Determinisme lingkungan adalah pendekatan khas antropologi dan geografi yang berpendapat bahwa lingkungan, terutama faktor fisik seperti fitur geografis, sumber daya dan jenis iklim, menentukan pola kelompok manusia yang menetap di wilayah tertentu, selain memiliki pembangunan sosial secara langsung tergantung pada lingkungan yang harus didiaminya. Penentu lingkungan yang paling radikal berpendapat bahwa semua faktor ekologi, iklim dan geografis akan menjelaskan perbedaan budaya manusia sebelum sosial, faktor genetik, pengaruh budaya asing dan sejarah.
Argumen utamanya adalah bahwa karakteristik fisik suatu daerah, terutama iklim, memiliki dampak besar pada psikologi penghuninya. Bisa juga terjadi bahwa seseorang mengembangkan perilaku yang lebih beradaptasi dengan lingkungan mereka dan orang lain, melihat bahwa itu menguntungkan, menirunya dengan menyebarkan sifat budaya baru ini.
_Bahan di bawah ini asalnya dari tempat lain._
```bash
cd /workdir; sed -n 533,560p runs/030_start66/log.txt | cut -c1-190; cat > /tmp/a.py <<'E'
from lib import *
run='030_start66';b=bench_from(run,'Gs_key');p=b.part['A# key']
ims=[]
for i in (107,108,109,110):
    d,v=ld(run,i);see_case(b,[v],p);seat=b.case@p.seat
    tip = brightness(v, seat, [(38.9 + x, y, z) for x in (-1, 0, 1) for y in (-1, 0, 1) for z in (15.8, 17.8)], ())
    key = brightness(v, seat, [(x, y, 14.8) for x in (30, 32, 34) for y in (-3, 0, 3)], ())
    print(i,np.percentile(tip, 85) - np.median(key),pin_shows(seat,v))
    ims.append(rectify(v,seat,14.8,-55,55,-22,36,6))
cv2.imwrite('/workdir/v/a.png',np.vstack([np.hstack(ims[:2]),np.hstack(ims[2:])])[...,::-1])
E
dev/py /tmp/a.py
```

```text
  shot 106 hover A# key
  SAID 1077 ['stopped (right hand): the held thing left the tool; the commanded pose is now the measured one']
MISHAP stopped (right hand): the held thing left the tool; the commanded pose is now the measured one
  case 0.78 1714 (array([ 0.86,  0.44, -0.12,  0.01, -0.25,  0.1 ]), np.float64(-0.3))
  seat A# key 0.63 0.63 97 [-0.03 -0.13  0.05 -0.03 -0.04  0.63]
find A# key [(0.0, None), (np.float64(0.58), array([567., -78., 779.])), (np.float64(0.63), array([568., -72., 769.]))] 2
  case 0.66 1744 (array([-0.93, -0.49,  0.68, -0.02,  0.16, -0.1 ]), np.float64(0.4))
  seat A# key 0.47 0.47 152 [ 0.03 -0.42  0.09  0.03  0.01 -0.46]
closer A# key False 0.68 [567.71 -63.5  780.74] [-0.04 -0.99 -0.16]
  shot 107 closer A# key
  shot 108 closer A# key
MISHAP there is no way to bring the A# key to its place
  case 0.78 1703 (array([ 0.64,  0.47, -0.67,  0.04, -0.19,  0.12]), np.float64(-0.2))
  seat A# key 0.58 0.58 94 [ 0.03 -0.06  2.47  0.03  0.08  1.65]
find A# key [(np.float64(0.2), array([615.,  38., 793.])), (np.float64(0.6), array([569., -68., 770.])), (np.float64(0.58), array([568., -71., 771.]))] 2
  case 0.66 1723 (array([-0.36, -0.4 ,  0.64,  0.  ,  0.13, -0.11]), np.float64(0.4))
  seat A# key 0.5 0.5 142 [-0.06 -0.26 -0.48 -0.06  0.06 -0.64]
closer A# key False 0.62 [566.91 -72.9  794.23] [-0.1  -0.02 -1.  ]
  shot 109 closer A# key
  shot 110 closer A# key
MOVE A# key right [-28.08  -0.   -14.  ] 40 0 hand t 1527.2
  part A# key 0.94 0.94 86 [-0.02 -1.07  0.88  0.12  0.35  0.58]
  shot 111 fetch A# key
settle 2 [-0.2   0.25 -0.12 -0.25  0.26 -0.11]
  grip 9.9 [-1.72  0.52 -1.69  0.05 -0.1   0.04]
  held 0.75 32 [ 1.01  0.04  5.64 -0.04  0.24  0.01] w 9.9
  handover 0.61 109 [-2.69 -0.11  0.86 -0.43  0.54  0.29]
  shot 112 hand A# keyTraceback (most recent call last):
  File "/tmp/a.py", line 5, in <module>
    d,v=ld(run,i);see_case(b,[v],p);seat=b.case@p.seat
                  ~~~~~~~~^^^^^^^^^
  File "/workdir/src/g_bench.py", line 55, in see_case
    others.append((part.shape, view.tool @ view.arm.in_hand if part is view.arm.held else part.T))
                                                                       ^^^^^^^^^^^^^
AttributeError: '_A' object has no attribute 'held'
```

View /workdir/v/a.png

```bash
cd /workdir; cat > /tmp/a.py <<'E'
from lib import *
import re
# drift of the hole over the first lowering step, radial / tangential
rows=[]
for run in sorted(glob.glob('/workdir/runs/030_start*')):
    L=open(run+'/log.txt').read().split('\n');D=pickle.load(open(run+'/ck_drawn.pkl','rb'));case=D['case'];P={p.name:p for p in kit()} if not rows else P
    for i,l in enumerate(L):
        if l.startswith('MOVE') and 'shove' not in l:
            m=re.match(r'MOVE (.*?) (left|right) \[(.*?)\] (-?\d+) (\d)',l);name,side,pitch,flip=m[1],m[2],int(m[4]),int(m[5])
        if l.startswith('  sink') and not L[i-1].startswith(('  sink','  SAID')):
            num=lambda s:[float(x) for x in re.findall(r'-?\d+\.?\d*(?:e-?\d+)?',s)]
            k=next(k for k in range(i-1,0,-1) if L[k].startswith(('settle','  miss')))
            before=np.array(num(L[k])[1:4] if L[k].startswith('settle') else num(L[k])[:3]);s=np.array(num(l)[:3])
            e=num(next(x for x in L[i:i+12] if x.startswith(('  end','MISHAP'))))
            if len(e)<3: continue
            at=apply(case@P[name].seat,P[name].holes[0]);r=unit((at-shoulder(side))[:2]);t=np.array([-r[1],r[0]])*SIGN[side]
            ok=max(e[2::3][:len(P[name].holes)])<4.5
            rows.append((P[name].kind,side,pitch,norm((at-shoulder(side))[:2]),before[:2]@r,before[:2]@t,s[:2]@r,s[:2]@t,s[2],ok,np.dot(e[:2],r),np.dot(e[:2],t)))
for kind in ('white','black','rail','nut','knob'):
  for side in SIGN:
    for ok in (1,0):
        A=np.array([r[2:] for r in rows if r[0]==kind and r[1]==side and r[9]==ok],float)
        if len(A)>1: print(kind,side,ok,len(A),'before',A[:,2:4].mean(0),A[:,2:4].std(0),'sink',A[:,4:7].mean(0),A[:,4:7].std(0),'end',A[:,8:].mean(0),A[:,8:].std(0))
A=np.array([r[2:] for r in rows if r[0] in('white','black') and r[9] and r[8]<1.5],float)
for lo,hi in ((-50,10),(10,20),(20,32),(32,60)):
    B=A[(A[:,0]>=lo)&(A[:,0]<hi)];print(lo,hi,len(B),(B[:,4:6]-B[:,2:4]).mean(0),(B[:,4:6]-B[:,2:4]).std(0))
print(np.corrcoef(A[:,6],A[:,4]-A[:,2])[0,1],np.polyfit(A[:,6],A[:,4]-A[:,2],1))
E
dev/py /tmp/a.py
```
Kami memiliki contoh klasik determinisme lingkungan dalam penjelasan yang diberikan oleh beberapa antropolog abad kesembilan belas. Mereka mengaitkan fakta bahwa suatu budaya lebih jauh dari daerah tropis dengan tingkat kompleksitas budaya dan perkembangan teknologi yang lebih tinggi karena, menurut mereka, iklim tropis lebih ramah daripada iklim dingin, memiliki lebih banyak sumber daya.
Budaya tropis, memiliki akses yang lebih mudah ke sumber daya tersebut, memiliki kehidupan yang lebih nyaman dan tidak harus mengembangkan strategi bertahan hidup yang rumit, tidak seperti mereka yang tinggal di tempat dingin, yang mengembangkan kecerdasan yang lebih besar. Contoh determinis lingkungan lainnya adalah gagasan bahwa budaya pulau memiliki budaya yang sangat berbeda dari budaya kontinental, terutama karena isolasi fisiknya.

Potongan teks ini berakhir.